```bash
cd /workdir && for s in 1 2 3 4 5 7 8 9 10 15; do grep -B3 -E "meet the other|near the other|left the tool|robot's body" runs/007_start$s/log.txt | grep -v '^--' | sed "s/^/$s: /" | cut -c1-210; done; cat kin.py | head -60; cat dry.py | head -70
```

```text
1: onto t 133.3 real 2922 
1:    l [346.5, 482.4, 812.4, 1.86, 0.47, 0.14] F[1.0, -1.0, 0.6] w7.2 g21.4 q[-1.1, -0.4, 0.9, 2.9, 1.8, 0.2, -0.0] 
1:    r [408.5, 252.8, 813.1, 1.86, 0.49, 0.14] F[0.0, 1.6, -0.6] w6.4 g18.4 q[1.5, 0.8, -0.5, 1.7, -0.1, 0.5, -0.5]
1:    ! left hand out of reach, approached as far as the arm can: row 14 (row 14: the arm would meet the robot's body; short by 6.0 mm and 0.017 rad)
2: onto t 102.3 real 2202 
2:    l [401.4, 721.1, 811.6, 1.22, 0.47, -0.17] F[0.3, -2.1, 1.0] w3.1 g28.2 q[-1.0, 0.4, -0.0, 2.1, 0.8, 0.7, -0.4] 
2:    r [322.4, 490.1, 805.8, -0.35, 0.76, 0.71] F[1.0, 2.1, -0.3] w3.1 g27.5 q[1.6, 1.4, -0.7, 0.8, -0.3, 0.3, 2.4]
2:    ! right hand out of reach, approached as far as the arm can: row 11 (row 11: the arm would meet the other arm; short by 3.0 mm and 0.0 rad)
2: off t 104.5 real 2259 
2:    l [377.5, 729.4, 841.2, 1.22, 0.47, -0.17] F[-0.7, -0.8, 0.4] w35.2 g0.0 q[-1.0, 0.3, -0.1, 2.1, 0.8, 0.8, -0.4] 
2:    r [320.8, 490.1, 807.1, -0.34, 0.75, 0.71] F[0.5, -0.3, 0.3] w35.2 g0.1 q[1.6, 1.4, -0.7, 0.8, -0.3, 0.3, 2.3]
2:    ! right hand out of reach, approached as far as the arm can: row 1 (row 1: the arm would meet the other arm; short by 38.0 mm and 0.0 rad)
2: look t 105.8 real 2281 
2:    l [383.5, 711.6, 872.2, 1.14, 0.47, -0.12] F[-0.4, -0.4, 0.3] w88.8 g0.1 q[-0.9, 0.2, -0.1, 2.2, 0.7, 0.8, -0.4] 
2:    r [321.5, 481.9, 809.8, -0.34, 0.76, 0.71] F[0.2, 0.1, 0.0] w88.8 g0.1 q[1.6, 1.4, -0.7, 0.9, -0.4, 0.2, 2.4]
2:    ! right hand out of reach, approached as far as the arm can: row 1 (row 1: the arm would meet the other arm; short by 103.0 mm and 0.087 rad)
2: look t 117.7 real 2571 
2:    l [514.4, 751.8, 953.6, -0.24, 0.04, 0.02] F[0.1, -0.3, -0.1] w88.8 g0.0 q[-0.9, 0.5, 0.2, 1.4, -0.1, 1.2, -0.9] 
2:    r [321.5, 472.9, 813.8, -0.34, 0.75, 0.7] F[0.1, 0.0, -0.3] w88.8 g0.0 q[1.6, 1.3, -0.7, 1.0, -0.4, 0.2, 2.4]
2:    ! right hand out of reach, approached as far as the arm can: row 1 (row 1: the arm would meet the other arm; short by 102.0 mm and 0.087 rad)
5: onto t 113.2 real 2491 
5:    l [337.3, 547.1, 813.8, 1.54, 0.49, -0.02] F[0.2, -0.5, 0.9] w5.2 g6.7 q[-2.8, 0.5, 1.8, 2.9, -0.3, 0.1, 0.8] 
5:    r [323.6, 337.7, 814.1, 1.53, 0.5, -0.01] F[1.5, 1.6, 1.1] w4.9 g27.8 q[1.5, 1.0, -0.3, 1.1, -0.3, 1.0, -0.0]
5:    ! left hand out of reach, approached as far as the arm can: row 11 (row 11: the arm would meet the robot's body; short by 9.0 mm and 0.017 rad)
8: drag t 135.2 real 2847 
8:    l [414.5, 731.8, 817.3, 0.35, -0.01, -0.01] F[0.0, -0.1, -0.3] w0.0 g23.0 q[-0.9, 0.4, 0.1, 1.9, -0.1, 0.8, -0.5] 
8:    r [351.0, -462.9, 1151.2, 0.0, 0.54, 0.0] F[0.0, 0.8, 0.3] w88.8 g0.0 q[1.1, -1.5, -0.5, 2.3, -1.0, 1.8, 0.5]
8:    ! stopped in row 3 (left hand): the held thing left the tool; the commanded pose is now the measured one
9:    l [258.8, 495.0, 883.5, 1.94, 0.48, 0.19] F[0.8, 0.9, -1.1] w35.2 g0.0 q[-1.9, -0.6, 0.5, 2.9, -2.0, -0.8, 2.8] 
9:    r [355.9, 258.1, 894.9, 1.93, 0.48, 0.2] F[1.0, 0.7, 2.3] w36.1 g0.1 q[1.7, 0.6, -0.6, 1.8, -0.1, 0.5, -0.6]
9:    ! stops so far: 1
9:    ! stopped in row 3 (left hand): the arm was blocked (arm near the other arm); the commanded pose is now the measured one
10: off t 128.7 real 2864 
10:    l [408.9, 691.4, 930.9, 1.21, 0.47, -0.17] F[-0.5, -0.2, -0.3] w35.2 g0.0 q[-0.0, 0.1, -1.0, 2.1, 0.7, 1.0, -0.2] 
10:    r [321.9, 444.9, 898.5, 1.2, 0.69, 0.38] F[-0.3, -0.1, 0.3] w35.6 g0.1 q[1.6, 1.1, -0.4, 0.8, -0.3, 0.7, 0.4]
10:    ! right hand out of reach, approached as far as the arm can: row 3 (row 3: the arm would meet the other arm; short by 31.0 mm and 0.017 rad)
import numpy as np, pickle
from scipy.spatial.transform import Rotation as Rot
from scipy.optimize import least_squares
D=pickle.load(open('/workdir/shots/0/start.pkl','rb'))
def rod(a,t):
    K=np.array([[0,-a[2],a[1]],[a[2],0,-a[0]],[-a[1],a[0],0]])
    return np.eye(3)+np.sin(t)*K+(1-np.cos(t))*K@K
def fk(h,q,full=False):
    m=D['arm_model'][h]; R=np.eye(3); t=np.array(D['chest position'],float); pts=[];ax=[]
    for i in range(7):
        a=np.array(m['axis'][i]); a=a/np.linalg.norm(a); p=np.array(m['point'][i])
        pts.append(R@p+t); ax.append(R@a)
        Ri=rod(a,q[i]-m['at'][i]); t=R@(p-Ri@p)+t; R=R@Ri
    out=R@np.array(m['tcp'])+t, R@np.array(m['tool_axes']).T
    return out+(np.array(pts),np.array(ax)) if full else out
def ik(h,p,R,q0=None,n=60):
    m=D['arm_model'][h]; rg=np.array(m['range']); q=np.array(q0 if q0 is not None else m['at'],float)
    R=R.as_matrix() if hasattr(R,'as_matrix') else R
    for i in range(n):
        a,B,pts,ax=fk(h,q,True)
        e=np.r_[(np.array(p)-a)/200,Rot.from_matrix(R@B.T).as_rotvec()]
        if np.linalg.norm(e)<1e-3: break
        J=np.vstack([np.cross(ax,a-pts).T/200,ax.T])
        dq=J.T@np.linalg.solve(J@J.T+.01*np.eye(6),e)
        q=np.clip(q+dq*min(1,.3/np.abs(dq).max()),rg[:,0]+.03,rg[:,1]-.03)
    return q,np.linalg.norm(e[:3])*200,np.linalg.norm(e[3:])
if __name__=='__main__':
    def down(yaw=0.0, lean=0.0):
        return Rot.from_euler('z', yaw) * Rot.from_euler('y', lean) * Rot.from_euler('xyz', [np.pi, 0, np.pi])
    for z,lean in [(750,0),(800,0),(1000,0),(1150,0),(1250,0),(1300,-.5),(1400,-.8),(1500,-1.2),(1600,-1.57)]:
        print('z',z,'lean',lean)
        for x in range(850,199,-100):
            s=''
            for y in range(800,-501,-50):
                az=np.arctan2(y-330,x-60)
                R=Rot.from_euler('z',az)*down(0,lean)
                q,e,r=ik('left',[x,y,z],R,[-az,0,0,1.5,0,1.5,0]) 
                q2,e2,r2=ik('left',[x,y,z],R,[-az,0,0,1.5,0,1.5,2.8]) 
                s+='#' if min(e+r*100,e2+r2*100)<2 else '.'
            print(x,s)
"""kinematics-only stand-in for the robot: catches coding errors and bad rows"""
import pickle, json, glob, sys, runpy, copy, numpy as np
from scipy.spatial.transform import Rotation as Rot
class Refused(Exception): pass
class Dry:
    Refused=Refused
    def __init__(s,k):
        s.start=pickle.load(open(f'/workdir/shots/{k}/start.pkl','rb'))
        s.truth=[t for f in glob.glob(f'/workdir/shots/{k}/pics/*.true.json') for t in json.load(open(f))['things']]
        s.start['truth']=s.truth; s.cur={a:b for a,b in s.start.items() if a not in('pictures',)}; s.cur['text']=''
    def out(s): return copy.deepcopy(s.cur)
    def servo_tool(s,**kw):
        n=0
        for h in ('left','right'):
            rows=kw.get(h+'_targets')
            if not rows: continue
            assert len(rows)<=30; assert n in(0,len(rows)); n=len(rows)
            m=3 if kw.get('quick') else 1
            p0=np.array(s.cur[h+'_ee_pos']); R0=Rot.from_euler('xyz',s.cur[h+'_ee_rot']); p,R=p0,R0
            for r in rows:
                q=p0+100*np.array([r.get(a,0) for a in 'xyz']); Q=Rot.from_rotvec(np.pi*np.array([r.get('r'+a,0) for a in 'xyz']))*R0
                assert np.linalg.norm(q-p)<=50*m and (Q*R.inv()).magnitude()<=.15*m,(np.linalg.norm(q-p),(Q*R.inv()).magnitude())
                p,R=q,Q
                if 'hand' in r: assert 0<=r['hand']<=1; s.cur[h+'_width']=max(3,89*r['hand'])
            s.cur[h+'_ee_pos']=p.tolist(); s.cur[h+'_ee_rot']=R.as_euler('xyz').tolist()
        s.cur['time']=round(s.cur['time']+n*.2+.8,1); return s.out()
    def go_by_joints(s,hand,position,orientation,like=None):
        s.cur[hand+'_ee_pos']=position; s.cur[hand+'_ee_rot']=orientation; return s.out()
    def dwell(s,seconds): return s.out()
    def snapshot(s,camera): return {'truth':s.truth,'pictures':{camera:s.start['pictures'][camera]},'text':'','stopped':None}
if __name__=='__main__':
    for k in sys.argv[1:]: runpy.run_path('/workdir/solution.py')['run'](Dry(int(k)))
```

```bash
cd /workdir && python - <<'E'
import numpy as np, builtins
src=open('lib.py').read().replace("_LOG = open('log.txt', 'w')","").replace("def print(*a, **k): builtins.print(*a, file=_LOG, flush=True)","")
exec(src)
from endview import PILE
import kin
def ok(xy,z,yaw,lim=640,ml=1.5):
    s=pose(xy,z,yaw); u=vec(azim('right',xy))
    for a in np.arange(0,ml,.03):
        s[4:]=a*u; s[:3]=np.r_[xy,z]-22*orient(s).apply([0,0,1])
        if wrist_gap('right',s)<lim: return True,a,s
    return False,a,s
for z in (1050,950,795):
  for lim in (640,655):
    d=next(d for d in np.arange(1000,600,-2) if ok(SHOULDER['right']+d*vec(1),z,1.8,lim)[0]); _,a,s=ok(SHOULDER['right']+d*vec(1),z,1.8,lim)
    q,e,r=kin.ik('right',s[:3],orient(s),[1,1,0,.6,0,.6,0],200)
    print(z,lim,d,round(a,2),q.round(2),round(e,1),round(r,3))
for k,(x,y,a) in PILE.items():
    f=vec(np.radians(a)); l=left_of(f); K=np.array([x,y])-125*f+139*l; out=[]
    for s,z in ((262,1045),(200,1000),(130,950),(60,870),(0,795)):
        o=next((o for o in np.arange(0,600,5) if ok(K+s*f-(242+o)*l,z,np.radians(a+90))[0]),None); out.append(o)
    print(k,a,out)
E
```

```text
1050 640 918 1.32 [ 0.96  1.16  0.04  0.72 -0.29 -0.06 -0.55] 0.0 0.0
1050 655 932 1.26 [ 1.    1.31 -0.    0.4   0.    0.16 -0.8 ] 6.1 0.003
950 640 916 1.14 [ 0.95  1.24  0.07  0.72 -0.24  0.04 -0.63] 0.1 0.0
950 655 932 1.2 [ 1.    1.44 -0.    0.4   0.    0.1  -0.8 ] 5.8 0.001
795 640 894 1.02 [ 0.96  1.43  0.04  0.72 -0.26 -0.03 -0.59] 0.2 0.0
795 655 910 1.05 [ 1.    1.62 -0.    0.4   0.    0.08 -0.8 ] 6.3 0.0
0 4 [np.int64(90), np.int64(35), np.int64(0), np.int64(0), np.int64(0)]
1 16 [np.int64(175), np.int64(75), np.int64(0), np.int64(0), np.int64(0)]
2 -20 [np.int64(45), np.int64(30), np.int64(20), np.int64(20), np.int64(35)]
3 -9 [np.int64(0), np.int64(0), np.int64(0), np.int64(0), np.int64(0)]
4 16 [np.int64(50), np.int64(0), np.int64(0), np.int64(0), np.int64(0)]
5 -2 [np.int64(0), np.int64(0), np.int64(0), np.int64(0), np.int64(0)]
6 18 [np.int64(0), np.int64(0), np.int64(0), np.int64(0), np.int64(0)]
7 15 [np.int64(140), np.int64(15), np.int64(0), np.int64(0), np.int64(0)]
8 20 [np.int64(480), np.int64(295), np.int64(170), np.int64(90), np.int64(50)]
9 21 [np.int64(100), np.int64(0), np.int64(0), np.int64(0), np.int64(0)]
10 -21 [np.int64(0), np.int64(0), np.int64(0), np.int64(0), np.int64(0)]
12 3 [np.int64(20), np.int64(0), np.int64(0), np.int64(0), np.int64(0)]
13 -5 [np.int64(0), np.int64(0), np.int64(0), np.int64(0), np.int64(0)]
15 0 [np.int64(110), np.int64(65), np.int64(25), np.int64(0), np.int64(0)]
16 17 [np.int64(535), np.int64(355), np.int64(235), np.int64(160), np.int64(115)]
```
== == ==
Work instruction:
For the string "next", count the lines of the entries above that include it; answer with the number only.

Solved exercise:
2